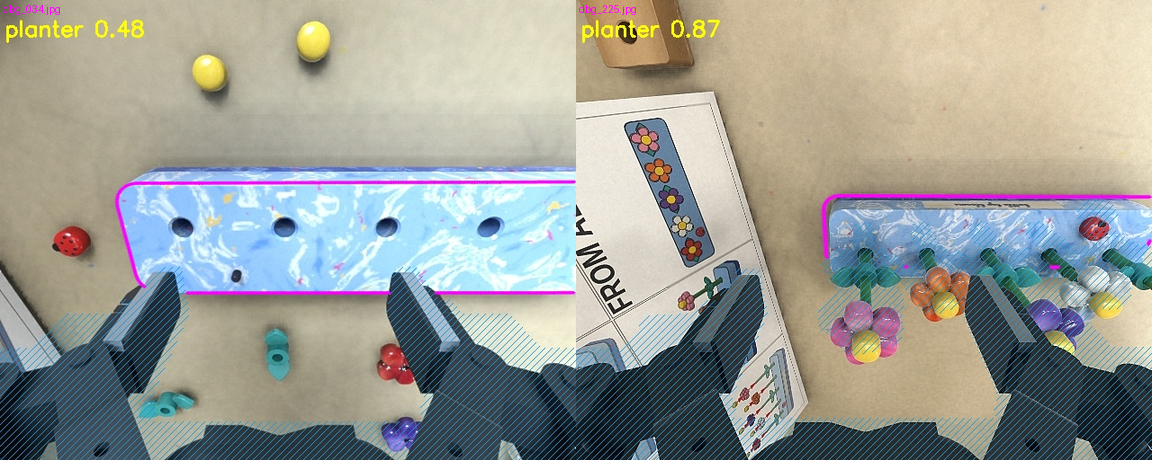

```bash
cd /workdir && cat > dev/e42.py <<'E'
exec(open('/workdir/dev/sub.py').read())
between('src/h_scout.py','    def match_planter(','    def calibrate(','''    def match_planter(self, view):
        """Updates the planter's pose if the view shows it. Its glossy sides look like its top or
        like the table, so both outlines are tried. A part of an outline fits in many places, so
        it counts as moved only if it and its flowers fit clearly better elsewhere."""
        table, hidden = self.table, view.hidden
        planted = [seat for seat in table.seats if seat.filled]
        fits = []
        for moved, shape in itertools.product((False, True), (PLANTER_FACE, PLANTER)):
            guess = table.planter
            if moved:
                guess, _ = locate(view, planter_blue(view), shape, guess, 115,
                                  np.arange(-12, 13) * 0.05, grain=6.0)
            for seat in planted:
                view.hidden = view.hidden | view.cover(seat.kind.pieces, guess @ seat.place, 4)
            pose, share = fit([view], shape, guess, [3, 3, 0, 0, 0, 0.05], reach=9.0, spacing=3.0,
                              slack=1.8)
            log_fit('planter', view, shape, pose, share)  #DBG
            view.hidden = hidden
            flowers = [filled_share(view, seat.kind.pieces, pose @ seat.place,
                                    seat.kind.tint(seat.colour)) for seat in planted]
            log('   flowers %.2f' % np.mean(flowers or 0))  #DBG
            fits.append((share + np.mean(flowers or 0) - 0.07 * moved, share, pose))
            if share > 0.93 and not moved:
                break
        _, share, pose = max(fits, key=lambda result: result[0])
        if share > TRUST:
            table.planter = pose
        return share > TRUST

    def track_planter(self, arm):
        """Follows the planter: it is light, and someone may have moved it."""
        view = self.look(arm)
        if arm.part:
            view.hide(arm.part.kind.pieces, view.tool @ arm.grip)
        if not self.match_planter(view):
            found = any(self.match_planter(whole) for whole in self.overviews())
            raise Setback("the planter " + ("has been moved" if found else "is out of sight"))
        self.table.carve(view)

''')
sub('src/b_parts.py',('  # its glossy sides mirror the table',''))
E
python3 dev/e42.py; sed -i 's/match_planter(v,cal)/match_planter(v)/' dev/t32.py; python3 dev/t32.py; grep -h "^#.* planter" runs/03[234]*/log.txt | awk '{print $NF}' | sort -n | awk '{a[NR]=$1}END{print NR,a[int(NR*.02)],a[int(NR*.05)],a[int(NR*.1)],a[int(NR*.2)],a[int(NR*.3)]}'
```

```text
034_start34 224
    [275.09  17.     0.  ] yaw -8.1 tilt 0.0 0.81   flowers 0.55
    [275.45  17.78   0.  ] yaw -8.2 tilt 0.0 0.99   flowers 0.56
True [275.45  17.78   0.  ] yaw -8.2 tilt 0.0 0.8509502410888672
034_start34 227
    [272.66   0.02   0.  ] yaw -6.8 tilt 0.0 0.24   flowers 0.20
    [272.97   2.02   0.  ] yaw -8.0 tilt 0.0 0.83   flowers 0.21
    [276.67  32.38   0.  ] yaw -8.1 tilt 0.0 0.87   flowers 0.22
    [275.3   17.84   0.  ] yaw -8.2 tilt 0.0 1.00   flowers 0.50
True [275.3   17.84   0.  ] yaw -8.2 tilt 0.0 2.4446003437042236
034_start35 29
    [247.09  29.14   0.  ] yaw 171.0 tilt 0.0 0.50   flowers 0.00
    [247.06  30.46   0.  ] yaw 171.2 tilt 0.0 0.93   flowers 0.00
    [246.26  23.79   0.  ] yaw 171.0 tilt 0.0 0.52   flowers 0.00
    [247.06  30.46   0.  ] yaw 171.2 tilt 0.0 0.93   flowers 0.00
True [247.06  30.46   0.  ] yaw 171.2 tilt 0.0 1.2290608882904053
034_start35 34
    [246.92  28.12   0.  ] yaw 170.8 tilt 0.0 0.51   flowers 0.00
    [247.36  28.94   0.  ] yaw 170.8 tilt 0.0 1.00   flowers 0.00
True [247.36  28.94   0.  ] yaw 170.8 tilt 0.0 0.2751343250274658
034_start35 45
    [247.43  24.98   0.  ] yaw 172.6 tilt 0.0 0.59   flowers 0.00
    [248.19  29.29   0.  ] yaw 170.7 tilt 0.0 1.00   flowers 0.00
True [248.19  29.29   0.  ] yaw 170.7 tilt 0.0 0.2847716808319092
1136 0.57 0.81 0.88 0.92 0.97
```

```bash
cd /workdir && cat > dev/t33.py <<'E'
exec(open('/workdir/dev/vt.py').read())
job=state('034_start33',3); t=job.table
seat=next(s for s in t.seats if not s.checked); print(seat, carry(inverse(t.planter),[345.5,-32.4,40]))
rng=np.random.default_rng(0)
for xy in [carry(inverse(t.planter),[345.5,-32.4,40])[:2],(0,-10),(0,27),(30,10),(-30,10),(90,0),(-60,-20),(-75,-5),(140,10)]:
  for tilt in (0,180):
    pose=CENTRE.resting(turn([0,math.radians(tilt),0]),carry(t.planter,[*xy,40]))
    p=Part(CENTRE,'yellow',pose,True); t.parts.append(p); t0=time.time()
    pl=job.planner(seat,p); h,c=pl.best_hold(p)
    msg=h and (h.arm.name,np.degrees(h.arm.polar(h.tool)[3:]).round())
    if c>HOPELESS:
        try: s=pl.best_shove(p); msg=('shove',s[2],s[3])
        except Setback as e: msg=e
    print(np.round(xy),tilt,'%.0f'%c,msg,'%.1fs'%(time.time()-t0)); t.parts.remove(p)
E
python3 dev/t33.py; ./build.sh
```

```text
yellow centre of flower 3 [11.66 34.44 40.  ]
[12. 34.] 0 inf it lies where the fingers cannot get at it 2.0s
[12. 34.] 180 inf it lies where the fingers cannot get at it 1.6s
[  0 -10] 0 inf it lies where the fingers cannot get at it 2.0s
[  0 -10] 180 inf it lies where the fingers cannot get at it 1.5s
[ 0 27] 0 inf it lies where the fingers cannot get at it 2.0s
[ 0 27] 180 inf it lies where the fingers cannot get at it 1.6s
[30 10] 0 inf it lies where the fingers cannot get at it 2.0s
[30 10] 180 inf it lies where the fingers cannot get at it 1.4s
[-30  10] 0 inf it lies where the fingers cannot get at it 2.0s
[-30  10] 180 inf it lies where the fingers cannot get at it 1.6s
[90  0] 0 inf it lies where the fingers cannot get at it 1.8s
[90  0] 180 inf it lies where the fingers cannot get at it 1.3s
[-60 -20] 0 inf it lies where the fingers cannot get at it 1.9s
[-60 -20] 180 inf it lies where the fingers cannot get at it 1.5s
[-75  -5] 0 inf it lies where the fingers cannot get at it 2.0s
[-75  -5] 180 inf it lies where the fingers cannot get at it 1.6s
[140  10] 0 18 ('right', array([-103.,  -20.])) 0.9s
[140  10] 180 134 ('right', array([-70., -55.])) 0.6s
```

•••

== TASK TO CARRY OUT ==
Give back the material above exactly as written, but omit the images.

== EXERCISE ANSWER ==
```bash
cd /workdir && cat > dev/e42.py <<'E'
exec(open('/workdir/dev/sub.py').read())
between('src/h_scout.py','    def match_planter(','    def calibrate(','''    def match_planter(self, view):
        """Updates the planter's pose if the view shows it. Its glossy sides look like its top or
        like the table, so both outlines are tried. A part of an outline fits in many places, so
        it counts as moved only if it and its flowers fit clearly better elsewhere."""
        table, hidden = self.table, view.hidden
        planted = [seat for seat in table.seats if seat.filled]
        fits = []
        for moved, shape in itertools.product((False, True), (PLANTER_FACE, PLANTER)):
            guess = table.planter
            if moved:
                guess, _ = locate(view, planter_blue(view), shape, guess, 115,
                                  np.arange(-12, 13) * 0.05, grain=6.0)
            for seat in planted:
                view.hidden = view.hidden | view.cover(seat.kind.pieces, guess @ seat.place, 4)
            pose, share = fit([view], shape, guess, [3, 3, 0, 0, 0, 0.05], reach=9.0, spacing=3.0,
                              slack=1.8)
            log_fit('planter', view, shape, pose, share)  #DBG
            view.hidden = hidden
            flowers = [filled_share(view, seat.kind.pieces, pose @ seat.place,
                                    seat.kind.tint(seat.colour)) for seat in planted]
            log('   flowers %.2f' % np.mean(flowers or 0))  #DBG
            fits.append((share + np.mean(flowers or 0) - 0.07 * moved, share, pose))
            if share > 0.93 and not moved:
                break
        _, share, pose = max(fits, key=lambda result: result[0])
        if share > TRUST:
            table.planter = pose
        return share > TRUST

    def track_planter(self, arm):
        """Follows the planter: it is light, and someone may have moved it."""
        view = self.look(arm)
        if arm.part:
            view.hide(arm.part.kind.pieces, view.tool @ arm.grip)
        if not self.match_planter(view):
            found = any(self.match_planter(whole) for whole in self.overviews())
            raise Setback("the planter " + ("has been moved" if found else "is out of sight"))
        self.table.carve(view)

''')
sub('src/b_parts.py',('  # its glossy sides mirror the table',''))
E
python3 dev/e42.py; sed -i 's/match_planter(v,cal)/match_planter(v)/' dev/t32.py; python3 dev/t32.py; grep -h "^#.* planter" runs/03[234]*/log.txt | awk '{print $NF}' | sort -n | awk '{a[NR]=$1}END{print NR,a[int(NR*.02)],a[int(NR*.05)],a[int(NR*.1)],a[int(NR*.2)],a[int(NR*.3)]}'
```

```text
034_start34 224
    [275.09  17.     0.  ] yaw -8.1 tilt 0.0 0.81   flowers 0.55
    [275.45  17.78   0.  ] yaw -8.2 tilt 0.0 0.99   flowers 0.56
True [275.45  17.78   0.  ] yaw -8.2 tilt 0.0 0.8509502410888672
034_start34 227
    [272.66   0.02   0.  ] yaw -6.8 tilt 0.0 0.24   flowers 0.20
    [272.97   2.02   0.  ] yaw -8.0 tilt 0.0 0.83   flowers 0.21
    [276.67  32.38   0.  ] yaw -8.1 tilt 0.0 0.87   flowers 0.22
    [275.3   17.84   0.  ] yaw -8.2 tilt 0.0 1.00   flowers 0.50
True [275.3   17.84   0.  ] yaw -8.2 tilt 0.0 2.4446003437042236
034_start35 29
    [247.09  29.14   0.  ] yaw 171.0 tilt 0.0 0.50   flowers 0.00
    [247.06  30.46   0.  ] yaw 171.2 tilt 0.0 0.93   flowers 0.00
    [246.26  23.79   0.  ] yaw 171.0 tilt 0.0 0.52   flowers 0.00
    [247.06  30.46   0.  ] yaw 171.2 tilt 0.0 0.93   flowers 0.00
True [247.06  30.46   0.  ] yaw 171.2 tilt 0.0 1.2290608882904053
034_start35 34
    [246.92  28.12   0.  ] yaw 170.8 tilt 0.0 0.51   flowers 0.00
    [247.36  28.94   0.  ] yaw 170.8 tilt 0.0 1.00   flowers 0.00
True [247.36  28.94   0.  ] yaw 170.8 tilt 0.0 0.2751343250274658
034_start35 45
    [247.43  24.98   0.  ] yaw 172.6 tilt 0.0 0.59   flowers 0.00
    [248.19  29.29   0.  ] yaw 170.7 tilt 0.0 1.00   flowers 0.00
True [248.19  29.29   0.  ] yaw 170.7 tilt 0.0 0.2847716808319092
1136 0.57 0.81 0.88 0.92 0.97
```

```bash
cd /workdir && cat > dev/t33.py <<'E'
exec(open('/workdir/dev/vt.py').read())
job=state('034_start33',3); t=job.table
seat=next(s for s in t.seats if not s.checked); print(seat, carry(inverse(t.planter),[345.5,-32.4,40]))
rng=np.random.default_rng(0)
for xy in [carry(inverse(t.planter),[345.5,-32.4,40])[:2],(0,-10),(0,27),(30,10),(-30,10),(90,0),(-60,-20),(-75,-5),(140,10)]:
  for tilt in (0,180):
    pose=CENTRE.resting(turn([0,math.radians(tilt),0]),carry(t.planter,[*xy,40]))
    p=Part(CENTRE,'yellow',pose,True); t.parts.append(p); t0=time.time()
    pl=job.planner(seat,p); h,c=pl.best_hold(p)
    msg=h and (h.arm.name,np.degrees(h.arm.polar(h.tool)[3:]).round())
    if c>HOPELESS:
        try: s=pl.best_shove(p); msg=('shove',s[2],s[3])
        except Setback as e: msg=e
    print(np.round(xy),tilt,'%.0f'%c,msg,'%.1fs'%(time.time()-t0)); t.parts.remove(p)
E
python3 dev/t33.py; ./build.sh
```

```text
yellow centre of flower 3 [11.66 34.44 40.  ]
[12. 34.] 0 inf it lies where the fingers cannot get at it 2.0s
[12. 34.] 180 inf it lies where the fingers cannot get at it 1.6s
[  0 -10] 0 inf it lies where the fingers cannot get at it 2.0s
[  0 -10] 180 inf it lies where the fingers cannot get at it 1.5s
[ 0 27] 0 inf it lies where the fingers cannot get at it 2.0s
[ 0 27] 180 inf it lies where the fingers cannot get at it 1.6s
[30 10] 0 inf it lies where the fingers cannot get at it 2.0s
[30 10] 180 inf it lies where the fingers cannot get at it 1.4s
[-30  10] 0 inf it lies where the fingers cannot get at it 2.0s
[-30  10] 180 inf it lies where the fingers cannot get at it 1.6s
[90  0] 0 inf it lies where the fingers cannot get at it 1.8s
[90  0] 180 inf it lies where the fingers cannot get at it 1.3s
[-60 -20] 0 inf it lies where the fingers cannot get at it 1.9s
[-60 -20] 180 inf it lies where the fingers cannot get at it 1.5s
[-75  -5] 0 inf it lies where the fingers cannot get at it 2.0s
[-75  -5] 180 inf it lies where the fingers cannot get at it 1.6s
[140  10] 0 18 ('right', array([-103.,  -20.])) 0.9s
[140  10] 180 134 ('right', array([-70., -55.])) 0.6s
```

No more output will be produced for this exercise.